Non sono interessato ad alcuna promozione. Invece intendo rassicurare chi me lo ha ripetutamente chiesto in questi giorni, che sono pronto, ancora una volta, a garantire l’autonomia del Partito, come ho fatto in questi anni, spesso contro tutto e contro tutti. Il Congresso quindi servirà ad avviare una fase costituente e di vero rinnovamento, emarginando, se ne avremo le forze, arrivisti e immarcescibili egoisti. Sono quindi disposto ad accompagnare questo processo, riproponendo la mia candidatura a Segretario per il periodo strettamente necessario a concludere la difficile transizione in atto al fine di preparare una classe dirigente nuova che non abbia la cultura dell’intrigo e dell’imboscata. Ovviamente condurrò questa battaglia per vincerla, ma mettendo in conto, come è sempre in democrazia, di poterla perdere. Tale non prevedibile ipotesi mi rattristerebbe perché, come fondatore (non semplice cofondatore) mi dispiacerebbe non tanto essere cacciato, come è capitato a Fini, quanto sapere che questo evento segnerebbe la fine di un orgoglioso cammino durato un quindicennio, sfortunato anche a causa delle scorrettezze di qualche amico, ma, dal mio punto di vista, glorioso.

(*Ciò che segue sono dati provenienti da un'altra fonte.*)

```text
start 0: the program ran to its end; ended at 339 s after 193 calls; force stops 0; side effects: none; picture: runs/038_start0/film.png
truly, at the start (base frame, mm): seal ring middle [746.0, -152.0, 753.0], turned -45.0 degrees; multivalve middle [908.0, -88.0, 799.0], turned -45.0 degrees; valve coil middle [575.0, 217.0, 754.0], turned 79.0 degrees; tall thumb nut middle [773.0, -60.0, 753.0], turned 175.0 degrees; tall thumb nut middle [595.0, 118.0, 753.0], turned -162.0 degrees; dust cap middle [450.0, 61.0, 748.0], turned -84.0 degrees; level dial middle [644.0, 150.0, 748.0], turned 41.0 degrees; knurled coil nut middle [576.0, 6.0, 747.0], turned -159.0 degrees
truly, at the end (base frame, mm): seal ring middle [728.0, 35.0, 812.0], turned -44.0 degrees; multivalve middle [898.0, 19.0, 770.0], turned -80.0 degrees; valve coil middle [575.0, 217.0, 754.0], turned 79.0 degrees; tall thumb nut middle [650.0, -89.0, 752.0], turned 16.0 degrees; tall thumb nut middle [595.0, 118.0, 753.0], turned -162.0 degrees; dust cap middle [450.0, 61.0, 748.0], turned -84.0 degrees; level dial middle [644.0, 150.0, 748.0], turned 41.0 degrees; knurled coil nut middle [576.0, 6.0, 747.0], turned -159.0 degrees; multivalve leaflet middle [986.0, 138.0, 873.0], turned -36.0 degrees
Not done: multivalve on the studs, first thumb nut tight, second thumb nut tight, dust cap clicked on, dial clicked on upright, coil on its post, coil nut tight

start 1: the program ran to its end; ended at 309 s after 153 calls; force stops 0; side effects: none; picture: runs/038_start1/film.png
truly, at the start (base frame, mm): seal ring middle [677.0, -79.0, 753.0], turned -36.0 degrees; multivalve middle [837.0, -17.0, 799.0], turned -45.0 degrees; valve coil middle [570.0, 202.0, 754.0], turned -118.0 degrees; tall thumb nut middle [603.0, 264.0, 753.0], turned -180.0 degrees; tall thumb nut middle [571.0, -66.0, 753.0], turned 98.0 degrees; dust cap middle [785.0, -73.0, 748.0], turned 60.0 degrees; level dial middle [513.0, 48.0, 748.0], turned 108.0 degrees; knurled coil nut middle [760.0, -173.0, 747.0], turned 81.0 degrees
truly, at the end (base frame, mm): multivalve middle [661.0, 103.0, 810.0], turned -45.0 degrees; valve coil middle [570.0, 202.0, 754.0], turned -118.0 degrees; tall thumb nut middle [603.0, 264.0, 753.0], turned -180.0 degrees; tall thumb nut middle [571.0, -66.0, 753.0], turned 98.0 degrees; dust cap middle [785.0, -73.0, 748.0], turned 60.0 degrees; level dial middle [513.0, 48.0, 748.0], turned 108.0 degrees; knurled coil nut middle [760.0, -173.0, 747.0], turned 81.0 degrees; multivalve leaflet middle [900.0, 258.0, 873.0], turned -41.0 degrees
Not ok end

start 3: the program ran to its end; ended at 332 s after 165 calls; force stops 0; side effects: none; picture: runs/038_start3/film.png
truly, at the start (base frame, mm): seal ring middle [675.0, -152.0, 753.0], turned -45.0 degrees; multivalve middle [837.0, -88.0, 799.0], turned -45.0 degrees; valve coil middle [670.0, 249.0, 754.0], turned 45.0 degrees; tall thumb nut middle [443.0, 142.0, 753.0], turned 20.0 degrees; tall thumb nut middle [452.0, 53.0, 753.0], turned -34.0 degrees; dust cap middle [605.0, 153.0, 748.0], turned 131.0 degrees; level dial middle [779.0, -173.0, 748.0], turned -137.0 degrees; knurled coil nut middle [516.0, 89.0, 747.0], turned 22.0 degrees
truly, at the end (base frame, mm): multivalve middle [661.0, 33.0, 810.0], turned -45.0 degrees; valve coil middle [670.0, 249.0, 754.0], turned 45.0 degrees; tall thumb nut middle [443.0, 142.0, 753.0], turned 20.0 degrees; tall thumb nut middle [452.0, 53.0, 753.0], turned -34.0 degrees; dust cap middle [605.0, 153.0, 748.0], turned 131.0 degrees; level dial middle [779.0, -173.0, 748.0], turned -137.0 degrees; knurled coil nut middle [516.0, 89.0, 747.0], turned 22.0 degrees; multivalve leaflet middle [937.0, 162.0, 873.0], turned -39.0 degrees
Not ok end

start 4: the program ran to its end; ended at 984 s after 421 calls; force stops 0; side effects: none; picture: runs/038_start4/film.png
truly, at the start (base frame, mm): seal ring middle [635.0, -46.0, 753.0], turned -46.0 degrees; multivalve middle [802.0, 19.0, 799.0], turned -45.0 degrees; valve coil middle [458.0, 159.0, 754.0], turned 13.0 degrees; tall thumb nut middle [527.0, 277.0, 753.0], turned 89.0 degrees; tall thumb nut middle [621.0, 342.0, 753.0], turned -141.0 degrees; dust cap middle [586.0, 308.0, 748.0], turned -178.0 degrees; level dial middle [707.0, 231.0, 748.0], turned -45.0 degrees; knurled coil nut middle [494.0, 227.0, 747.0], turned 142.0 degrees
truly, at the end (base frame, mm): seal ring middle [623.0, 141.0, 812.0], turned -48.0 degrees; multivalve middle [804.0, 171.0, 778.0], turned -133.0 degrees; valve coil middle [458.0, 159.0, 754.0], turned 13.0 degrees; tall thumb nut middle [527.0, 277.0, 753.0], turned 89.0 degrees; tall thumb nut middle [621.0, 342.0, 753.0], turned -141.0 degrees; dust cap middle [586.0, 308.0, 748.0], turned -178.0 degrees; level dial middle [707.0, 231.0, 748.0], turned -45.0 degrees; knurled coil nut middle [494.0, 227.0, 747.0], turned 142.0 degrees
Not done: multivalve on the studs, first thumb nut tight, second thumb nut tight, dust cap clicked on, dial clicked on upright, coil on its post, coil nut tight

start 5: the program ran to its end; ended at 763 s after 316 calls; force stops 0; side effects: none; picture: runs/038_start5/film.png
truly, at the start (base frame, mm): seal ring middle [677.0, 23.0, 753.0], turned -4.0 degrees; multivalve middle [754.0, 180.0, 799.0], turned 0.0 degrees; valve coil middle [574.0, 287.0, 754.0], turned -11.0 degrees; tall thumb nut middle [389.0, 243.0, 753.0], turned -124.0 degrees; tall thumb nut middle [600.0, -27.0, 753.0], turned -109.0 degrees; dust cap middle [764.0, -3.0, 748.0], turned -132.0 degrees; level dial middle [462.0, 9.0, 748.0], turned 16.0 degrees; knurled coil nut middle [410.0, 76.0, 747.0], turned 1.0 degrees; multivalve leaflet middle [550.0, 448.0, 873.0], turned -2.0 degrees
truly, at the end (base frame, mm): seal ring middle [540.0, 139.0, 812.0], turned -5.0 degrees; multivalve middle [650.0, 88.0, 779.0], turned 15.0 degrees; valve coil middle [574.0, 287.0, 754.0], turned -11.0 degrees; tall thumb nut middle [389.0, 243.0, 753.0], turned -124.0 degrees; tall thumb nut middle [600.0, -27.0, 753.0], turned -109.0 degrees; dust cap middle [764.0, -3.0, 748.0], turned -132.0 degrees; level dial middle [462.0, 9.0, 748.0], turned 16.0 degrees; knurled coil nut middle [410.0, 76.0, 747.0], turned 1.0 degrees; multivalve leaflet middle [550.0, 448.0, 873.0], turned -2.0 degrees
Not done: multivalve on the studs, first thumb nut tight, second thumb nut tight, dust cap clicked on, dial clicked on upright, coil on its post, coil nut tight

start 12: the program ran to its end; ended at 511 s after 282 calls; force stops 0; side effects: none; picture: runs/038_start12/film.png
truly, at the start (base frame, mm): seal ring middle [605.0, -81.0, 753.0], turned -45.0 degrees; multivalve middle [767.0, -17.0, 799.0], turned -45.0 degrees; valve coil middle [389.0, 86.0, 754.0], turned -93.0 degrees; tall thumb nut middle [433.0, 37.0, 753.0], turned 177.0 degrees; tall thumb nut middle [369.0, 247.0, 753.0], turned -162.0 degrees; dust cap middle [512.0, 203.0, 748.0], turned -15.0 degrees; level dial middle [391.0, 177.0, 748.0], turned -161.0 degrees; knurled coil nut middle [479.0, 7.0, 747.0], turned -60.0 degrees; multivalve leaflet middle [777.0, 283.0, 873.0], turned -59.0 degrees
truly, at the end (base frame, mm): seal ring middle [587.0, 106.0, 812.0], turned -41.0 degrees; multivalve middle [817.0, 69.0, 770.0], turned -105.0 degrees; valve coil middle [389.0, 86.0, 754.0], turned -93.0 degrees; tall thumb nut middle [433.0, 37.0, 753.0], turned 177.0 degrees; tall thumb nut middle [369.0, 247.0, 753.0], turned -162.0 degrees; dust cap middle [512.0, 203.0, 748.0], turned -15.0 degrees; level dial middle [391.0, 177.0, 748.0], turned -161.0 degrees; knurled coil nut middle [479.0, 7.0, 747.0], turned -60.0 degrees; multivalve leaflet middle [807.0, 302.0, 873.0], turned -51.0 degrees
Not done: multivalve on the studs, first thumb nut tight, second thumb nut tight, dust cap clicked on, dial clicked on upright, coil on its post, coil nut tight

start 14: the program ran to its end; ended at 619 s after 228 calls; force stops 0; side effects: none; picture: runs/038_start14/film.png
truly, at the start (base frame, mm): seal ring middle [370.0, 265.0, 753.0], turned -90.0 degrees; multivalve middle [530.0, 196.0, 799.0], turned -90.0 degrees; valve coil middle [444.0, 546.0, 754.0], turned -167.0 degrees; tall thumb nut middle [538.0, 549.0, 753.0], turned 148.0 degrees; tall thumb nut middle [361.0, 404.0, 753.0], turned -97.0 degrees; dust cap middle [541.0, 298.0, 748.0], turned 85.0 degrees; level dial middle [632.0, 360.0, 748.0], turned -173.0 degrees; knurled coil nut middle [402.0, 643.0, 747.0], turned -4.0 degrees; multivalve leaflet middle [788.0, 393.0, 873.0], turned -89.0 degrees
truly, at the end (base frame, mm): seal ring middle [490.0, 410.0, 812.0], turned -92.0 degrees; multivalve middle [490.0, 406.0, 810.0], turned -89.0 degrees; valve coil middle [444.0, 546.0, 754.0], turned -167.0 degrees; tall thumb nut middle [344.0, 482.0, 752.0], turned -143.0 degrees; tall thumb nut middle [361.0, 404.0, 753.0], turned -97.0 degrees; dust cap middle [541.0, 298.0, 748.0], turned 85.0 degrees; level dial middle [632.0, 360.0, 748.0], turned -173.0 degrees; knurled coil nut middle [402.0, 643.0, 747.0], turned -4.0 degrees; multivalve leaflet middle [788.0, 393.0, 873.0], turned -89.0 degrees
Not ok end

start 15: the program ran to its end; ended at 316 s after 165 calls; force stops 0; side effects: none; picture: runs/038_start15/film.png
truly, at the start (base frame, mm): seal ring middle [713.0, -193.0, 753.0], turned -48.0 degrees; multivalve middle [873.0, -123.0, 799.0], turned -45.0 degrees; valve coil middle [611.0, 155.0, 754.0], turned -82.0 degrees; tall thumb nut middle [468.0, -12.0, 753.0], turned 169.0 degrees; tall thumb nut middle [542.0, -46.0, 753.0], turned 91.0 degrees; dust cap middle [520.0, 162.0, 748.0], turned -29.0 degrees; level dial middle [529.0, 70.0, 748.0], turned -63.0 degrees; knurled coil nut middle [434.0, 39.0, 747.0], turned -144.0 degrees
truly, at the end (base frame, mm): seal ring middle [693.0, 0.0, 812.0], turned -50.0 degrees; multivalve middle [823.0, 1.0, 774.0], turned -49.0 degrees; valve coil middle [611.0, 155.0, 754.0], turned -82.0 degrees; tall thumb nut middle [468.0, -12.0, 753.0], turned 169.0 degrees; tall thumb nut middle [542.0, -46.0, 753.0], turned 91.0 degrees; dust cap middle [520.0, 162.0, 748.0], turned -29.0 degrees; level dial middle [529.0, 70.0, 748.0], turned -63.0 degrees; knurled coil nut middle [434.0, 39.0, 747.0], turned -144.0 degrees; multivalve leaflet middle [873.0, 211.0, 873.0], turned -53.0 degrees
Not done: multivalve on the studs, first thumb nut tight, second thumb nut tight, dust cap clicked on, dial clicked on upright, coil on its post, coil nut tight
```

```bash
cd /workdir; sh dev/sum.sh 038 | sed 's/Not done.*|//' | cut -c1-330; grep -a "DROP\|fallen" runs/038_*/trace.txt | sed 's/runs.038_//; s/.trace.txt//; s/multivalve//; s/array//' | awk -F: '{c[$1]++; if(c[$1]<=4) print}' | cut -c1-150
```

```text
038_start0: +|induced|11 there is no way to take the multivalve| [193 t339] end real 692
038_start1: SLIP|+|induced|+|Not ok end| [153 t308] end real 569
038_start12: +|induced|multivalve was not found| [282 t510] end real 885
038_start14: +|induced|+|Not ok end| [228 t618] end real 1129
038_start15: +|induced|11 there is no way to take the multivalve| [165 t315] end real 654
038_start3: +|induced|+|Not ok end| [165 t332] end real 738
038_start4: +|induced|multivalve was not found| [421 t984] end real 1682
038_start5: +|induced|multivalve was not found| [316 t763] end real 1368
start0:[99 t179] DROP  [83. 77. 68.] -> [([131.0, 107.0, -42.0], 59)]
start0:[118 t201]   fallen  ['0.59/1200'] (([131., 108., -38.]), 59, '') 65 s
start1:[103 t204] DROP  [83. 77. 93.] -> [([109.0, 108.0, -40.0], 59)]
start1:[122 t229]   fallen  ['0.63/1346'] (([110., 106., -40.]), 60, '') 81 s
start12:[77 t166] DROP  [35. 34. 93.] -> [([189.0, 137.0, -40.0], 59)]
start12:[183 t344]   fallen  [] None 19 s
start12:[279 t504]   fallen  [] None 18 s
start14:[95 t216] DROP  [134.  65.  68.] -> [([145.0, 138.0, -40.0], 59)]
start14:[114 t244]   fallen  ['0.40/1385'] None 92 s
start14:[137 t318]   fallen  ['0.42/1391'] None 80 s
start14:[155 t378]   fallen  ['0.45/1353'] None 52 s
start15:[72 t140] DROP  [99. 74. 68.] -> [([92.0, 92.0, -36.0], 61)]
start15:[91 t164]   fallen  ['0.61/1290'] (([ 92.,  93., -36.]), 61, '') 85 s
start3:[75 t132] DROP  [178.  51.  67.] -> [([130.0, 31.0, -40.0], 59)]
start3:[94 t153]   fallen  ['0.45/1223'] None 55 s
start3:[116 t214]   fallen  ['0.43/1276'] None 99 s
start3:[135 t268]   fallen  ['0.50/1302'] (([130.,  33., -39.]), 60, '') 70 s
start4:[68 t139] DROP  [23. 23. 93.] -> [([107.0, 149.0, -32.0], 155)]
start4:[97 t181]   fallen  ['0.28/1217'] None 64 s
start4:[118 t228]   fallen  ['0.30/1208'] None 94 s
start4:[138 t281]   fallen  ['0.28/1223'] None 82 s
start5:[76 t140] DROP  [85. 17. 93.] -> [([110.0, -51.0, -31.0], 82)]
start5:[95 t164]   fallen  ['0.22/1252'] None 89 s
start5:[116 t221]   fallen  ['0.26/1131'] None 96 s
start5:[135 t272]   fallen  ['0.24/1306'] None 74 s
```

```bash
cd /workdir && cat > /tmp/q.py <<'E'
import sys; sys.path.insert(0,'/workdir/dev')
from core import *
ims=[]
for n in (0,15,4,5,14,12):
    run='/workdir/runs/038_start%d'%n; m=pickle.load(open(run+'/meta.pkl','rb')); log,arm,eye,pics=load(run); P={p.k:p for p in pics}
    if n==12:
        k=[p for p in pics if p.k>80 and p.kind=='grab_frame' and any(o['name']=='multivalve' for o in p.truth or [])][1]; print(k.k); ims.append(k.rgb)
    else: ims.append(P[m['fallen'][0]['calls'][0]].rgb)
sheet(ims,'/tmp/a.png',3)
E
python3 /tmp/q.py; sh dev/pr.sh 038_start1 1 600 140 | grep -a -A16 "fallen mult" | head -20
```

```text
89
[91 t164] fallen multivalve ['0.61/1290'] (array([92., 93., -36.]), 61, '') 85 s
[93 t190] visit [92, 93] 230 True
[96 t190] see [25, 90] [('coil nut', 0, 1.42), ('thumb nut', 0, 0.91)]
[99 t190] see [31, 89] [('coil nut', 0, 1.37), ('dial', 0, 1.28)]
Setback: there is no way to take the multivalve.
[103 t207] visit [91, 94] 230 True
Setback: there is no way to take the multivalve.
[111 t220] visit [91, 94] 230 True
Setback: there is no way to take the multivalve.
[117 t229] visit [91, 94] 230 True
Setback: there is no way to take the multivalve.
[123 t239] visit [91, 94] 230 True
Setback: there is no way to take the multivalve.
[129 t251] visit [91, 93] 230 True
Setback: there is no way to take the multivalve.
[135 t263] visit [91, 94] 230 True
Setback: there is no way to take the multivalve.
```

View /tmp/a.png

Talvolta la coerenza e la fede nelle proprie idee, anche quando sono impopolari e persino le sconfitte, quando si è certi di essere nel giusto, come lo eravamo noi ed i fatti ci hanno dato ragione, bastano a ripagare ogni sforzo e delusione. Io non solo non rinnego nulla di questo lungo percorso, ma considero la testimonianza caparbia dei liberali una scelta etica di grande valore, che personalmente mi gratifica. Non abbandono il campo, anzi non arretro di un millimetro. L’imprudenza di un gesto palesemente determinato da una consapevole debolezza hanno sciolto ogni mia residuale perplessità.
Avrei voluto concludere la lunga fase della mia guida del Partito con un Congresso veramente unitario, non ipocritamente tale soltanto a parole, perché sono convinto che finalmente i liberali hanno una carta da giocare. Forse proprio per questo prevalgono gli arrivismi e gli opportunismi. Pazienza. Qualcuno dirà che da parte mia si tratta di uno spasmodico attaccamento al ruolo. I liberali autentici sanno che si tratta piuttosto di attaccamento al Partito, che non vorrei vedere svenduto a prezzi da saldo fallimentare da parte di chi aveva persino cercato di registrare un nuovo marchio per preparare una imminente scissione, ed oggi spudoratamente osa parlare di unità. Mi pare l’unità pelosa di chi la richiede soltanto alle proprie condizioni.
Spero che, come allo scorso Congresso, riusciremo a preservare la nostra autonomia ed il nostro patrimonio politico e morale costruito in quindici anni di coerenza. Se così non dovesse essere, personalmente non voglio esserne complice in alcun modo e non accetterò nessun incarico, neppure quello di semplice componente del Consiglio Nazionale. Rivedo dinnanzi ai miei occhi il copione del Congresso dell’Ergife del 1994, in cui rimasi solo a tentare di difendere il diritto del nostro Partito ad esistere e fui sconfitto. Ma sono sicuro che, ancora una volta, saremo capaci di scacciare i mercanti dal Tempio.